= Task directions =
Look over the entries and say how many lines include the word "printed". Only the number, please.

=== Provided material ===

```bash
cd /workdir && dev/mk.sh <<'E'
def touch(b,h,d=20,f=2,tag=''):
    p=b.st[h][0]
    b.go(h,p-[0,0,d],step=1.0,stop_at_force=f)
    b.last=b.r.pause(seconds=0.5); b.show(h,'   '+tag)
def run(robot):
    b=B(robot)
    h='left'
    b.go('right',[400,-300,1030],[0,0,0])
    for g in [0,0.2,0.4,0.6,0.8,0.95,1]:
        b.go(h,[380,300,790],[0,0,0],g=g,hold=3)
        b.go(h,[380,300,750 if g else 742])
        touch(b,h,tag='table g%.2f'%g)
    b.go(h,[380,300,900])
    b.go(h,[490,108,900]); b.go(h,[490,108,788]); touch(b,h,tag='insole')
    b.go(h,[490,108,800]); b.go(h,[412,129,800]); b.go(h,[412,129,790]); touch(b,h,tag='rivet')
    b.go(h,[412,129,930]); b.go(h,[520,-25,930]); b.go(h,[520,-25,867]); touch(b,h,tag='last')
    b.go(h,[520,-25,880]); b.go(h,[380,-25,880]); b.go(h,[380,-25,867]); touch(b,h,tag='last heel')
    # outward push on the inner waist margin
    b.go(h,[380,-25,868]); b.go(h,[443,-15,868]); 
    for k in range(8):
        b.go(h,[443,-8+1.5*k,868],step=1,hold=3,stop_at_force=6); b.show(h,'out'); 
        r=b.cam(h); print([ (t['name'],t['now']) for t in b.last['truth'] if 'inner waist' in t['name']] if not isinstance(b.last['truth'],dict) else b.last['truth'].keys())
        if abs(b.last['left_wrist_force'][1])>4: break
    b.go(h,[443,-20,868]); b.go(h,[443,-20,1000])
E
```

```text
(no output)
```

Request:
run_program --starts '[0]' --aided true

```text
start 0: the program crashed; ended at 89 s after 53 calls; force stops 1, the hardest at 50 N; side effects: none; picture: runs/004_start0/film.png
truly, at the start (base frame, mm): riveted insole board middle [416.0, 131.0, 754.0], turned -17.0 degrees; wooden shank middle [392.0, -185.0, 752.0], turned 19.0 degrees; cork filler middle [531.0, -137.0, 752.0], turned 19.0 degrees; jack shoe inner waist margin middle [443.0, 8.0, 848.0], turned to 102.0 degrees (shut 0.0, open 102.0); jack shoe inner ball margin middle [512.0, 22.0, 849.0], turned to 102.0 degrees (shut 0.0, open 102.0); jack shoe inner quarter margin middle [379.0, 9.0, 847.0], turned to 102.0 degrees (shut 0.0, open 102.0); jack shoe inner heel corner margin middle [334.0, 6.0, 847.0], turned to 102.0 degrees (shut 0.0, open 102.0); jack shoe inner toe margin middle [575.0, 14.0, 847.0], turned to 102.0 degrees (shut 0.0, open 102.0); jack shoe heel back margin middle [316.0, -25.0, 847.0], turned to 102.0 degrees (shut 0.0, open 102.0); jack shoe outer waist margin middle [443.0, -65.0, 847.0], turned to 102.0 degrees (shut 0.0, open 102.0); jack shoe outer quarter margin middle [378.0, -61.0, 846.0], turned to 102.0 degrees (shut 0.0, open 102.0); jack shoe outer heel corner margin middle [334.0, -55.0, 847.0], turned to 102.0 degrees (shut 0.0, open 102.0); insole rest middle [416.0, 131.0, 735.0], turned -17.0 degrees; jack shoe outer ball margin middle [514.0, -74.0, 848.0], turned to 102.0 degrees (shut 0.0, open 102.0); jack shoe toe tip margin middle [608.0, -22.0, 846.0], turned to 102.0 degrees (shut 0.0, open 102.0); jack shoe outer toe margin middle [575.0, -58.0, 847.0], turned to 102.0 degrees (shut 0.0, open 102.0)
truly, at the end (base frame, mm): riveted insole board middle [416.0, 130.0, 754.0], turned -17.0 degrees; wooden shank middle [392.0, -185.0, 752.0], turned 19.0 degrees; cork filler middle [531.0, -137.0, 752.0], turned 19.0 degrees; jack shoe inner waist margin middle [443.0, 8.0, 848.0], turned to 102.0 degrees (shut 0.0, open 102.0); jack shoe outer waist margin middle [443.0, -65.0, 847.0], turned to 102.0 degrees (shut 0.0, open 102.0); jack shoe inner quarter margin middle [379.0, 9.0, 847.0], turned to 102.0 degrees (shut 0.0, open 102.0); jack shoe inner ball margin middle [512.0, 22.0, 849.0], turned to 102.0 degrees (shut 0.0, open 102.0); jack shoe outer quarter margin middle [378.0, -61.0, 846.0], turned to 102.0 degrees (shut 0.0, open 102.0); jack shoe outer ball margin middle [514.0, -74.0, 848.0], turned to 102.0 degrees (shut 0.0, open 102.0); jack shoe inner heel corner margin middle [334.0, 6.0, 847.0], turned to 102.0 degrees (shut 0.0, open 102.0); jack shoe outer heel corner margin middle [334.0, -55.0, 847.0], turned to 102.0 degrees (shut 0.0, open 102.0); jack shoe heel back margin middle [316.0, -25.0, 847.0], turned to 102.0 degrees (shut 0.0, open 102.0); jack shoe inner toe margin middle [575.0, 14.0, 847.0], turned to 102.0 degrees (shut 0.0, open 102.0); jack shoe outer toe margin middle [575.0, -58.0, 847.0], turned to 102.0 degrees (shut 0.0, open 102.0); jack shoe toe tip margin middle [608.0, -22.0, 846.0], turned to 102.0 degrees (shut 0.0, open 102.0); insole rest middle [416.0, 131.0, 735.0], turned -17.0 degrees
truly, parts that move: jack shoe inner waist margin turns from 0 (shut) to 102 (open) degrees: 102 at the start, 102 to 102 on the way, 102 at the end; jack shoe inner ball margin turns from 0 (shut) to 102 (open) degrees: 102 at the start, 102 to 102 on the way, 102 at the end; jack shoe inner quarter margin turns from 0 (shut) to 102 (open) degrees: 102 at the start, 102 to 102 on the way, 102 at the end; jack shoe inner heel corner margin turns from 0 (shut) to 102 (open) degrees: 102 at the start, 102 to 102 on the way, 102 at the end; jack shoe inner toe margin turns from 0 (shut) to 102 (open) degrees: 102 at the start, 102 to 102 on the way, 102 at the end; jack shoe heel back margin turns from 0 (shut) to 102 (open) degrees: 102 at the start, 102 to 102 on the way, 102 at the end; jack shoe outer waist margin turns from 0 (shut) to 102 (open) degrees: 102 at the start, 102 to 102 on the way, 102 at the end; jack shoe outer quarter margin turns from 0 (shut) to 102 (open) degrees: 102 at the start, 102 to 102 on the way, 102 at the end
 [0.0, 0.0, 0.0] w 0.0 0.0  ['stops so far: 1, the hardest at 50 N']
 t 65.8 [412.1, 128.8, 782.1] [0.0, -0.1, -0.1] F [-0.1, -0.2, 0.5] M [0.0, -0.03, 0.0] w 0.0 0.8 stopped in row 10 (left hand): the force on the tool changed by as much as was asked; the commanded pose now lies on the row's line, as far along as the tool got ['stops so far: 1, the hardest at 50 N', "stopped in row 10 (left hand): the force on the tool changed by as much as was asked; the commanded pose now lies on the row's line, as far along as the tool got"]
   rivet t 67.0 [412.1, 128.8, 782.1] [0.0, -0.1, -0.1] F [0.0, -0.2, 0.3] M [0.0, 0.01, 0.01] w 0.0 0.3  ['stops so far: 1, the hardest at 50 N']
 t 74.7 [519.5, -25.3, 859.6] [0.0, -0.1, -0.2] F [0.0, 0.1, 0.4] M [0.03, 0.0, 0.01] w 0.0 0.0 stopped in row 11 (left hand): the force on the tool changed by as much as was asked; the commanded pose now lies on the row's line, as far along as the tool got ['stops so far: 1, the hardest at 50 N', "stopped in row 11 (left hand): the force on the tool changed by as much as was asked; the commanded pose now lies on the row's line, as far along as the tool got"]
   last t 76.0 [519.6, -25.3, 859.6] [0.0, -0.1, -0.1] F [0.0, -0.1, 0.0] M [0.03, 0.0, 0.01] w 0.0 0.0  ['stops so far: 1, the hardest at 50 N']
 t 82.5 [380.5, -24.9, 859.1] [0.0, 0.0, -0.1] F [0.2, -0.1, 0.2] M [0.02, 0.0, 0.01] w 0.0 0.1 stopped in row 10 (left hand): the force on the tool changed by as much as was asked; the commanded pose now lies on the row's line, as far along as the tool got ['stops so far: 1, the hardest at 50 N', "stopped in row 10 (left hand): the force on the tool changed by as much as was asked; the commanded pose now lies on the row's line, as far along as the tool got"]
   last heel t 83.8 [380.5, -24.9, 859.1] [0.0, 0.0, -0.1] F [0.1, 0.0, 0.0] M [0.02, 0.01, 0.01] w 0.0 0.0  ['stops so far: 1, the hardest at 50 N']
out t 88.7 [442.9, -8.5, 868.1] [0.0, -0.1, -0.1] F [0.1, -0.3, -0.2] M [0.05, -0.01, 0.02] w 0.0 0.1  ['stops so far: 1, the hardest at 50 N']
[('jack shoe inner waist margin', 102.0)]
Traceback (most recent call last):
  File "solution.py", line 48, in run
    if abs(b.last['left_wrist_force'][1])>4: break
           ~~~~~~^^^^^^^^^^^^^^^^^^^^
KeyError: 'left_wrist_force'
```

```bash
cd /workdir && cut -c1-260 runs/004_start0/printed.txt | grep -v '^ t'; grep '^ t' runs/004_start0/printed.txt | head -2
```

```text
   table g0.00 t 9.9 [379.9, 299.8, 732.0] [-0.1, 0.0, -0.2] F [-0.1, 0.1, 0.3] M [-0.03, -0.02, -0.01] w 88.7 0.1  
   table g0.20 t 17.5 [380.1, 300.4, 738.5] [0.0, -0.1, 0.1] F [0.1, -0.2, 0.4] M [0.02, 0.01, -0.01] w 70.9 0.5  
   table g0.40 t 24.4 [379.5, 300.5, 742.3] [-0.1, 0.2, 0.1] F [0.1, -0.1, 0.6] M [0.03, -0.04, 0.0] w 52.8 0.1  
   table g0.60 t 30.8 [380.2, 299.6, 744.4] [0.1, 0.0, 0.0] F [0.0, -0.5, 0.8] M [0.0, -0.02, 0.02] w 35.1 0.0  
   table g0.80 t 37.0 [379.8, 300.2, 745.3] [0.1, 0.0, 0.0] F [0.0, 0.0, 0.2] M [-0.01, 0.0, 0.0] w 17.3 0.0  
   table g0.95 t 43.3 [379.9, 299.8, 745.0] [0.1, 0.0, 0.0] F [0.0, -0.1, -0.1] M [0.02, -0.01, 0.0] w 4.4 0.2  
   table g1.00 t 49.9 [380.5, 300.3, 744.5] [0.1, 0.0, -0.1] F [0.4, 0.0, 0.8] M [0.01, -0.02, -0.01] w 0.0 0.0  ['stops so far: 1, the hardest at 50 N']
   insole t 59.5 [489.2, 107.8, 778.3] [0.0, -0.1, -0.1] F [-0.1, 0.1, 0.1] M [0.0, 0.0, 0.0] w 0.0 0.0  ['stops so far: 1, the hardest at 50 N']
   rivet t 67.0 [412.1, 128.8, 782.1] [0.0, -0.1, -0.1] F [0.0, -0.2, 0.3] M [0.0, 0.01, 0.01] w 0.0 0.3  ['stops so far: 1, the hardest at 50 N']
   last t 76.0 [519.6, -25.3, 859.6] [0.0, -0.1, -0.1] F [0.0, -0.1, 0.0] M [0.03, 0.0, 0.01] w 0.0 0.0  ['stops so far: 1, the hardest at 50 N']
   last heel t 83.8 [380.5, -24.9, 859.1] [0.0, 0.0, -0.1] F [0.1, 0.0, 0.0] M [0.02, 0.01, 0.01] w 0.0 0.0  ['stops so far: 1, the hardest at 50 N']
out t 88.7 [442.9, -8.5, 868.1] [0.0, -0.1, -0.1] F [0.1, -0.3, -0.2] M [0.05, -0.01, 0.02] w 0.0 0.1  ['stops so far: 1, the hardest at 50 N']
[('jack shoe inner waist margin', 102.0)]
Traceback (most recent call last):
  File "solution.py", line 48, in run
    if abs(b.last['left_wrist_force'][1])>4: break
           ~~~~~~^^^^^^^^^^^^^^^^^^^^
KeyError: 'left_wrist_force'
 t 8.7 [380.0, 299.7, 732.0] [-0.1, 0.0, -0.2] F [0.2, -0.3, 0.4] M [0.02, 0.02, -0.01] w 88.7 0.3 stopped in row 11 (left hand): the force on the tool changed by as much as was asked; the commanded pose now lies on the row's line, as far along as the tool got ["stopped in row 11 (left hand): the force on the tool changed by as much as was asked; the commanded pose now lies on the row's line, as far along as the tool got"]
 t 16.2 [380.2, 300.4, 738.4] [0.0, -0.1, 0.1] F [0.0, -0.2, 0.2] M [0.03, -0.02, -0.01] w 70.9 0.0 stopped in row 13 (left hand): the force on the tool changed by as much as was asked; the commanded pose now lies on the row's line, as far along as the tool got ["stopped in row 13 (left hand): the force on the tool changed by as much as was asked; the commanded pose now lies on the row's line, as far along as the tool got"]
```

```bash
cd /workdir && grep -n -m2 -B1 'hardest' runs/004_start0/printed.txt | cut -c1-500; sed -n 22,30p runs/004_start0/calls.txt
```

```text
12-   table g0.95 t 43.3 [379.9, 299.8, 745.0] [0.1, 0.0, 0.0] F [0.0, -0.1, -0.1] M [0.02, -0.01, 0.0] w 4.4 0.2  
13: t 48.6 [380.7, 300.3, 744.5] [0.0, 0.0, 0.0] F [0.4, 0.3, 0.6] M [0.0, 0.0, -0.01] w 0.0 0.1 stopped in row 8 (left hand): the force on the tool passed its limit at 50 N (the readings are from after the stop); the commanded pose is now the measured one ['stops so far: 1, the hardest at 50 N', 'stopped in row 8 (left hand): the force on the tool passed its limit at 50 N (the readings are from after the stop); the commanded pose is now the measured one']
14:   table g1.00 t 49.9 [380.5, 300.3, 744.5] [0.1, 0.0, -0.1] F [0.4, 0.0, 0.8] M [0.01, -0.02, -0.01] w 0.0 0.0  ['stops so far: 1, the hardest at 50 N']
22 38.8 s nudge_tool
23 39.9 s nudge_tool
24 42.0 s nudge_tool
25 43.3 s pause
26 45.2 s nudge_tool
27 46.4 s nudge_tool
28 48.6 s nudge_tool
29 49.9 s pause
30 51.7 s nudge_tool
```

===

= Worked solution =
2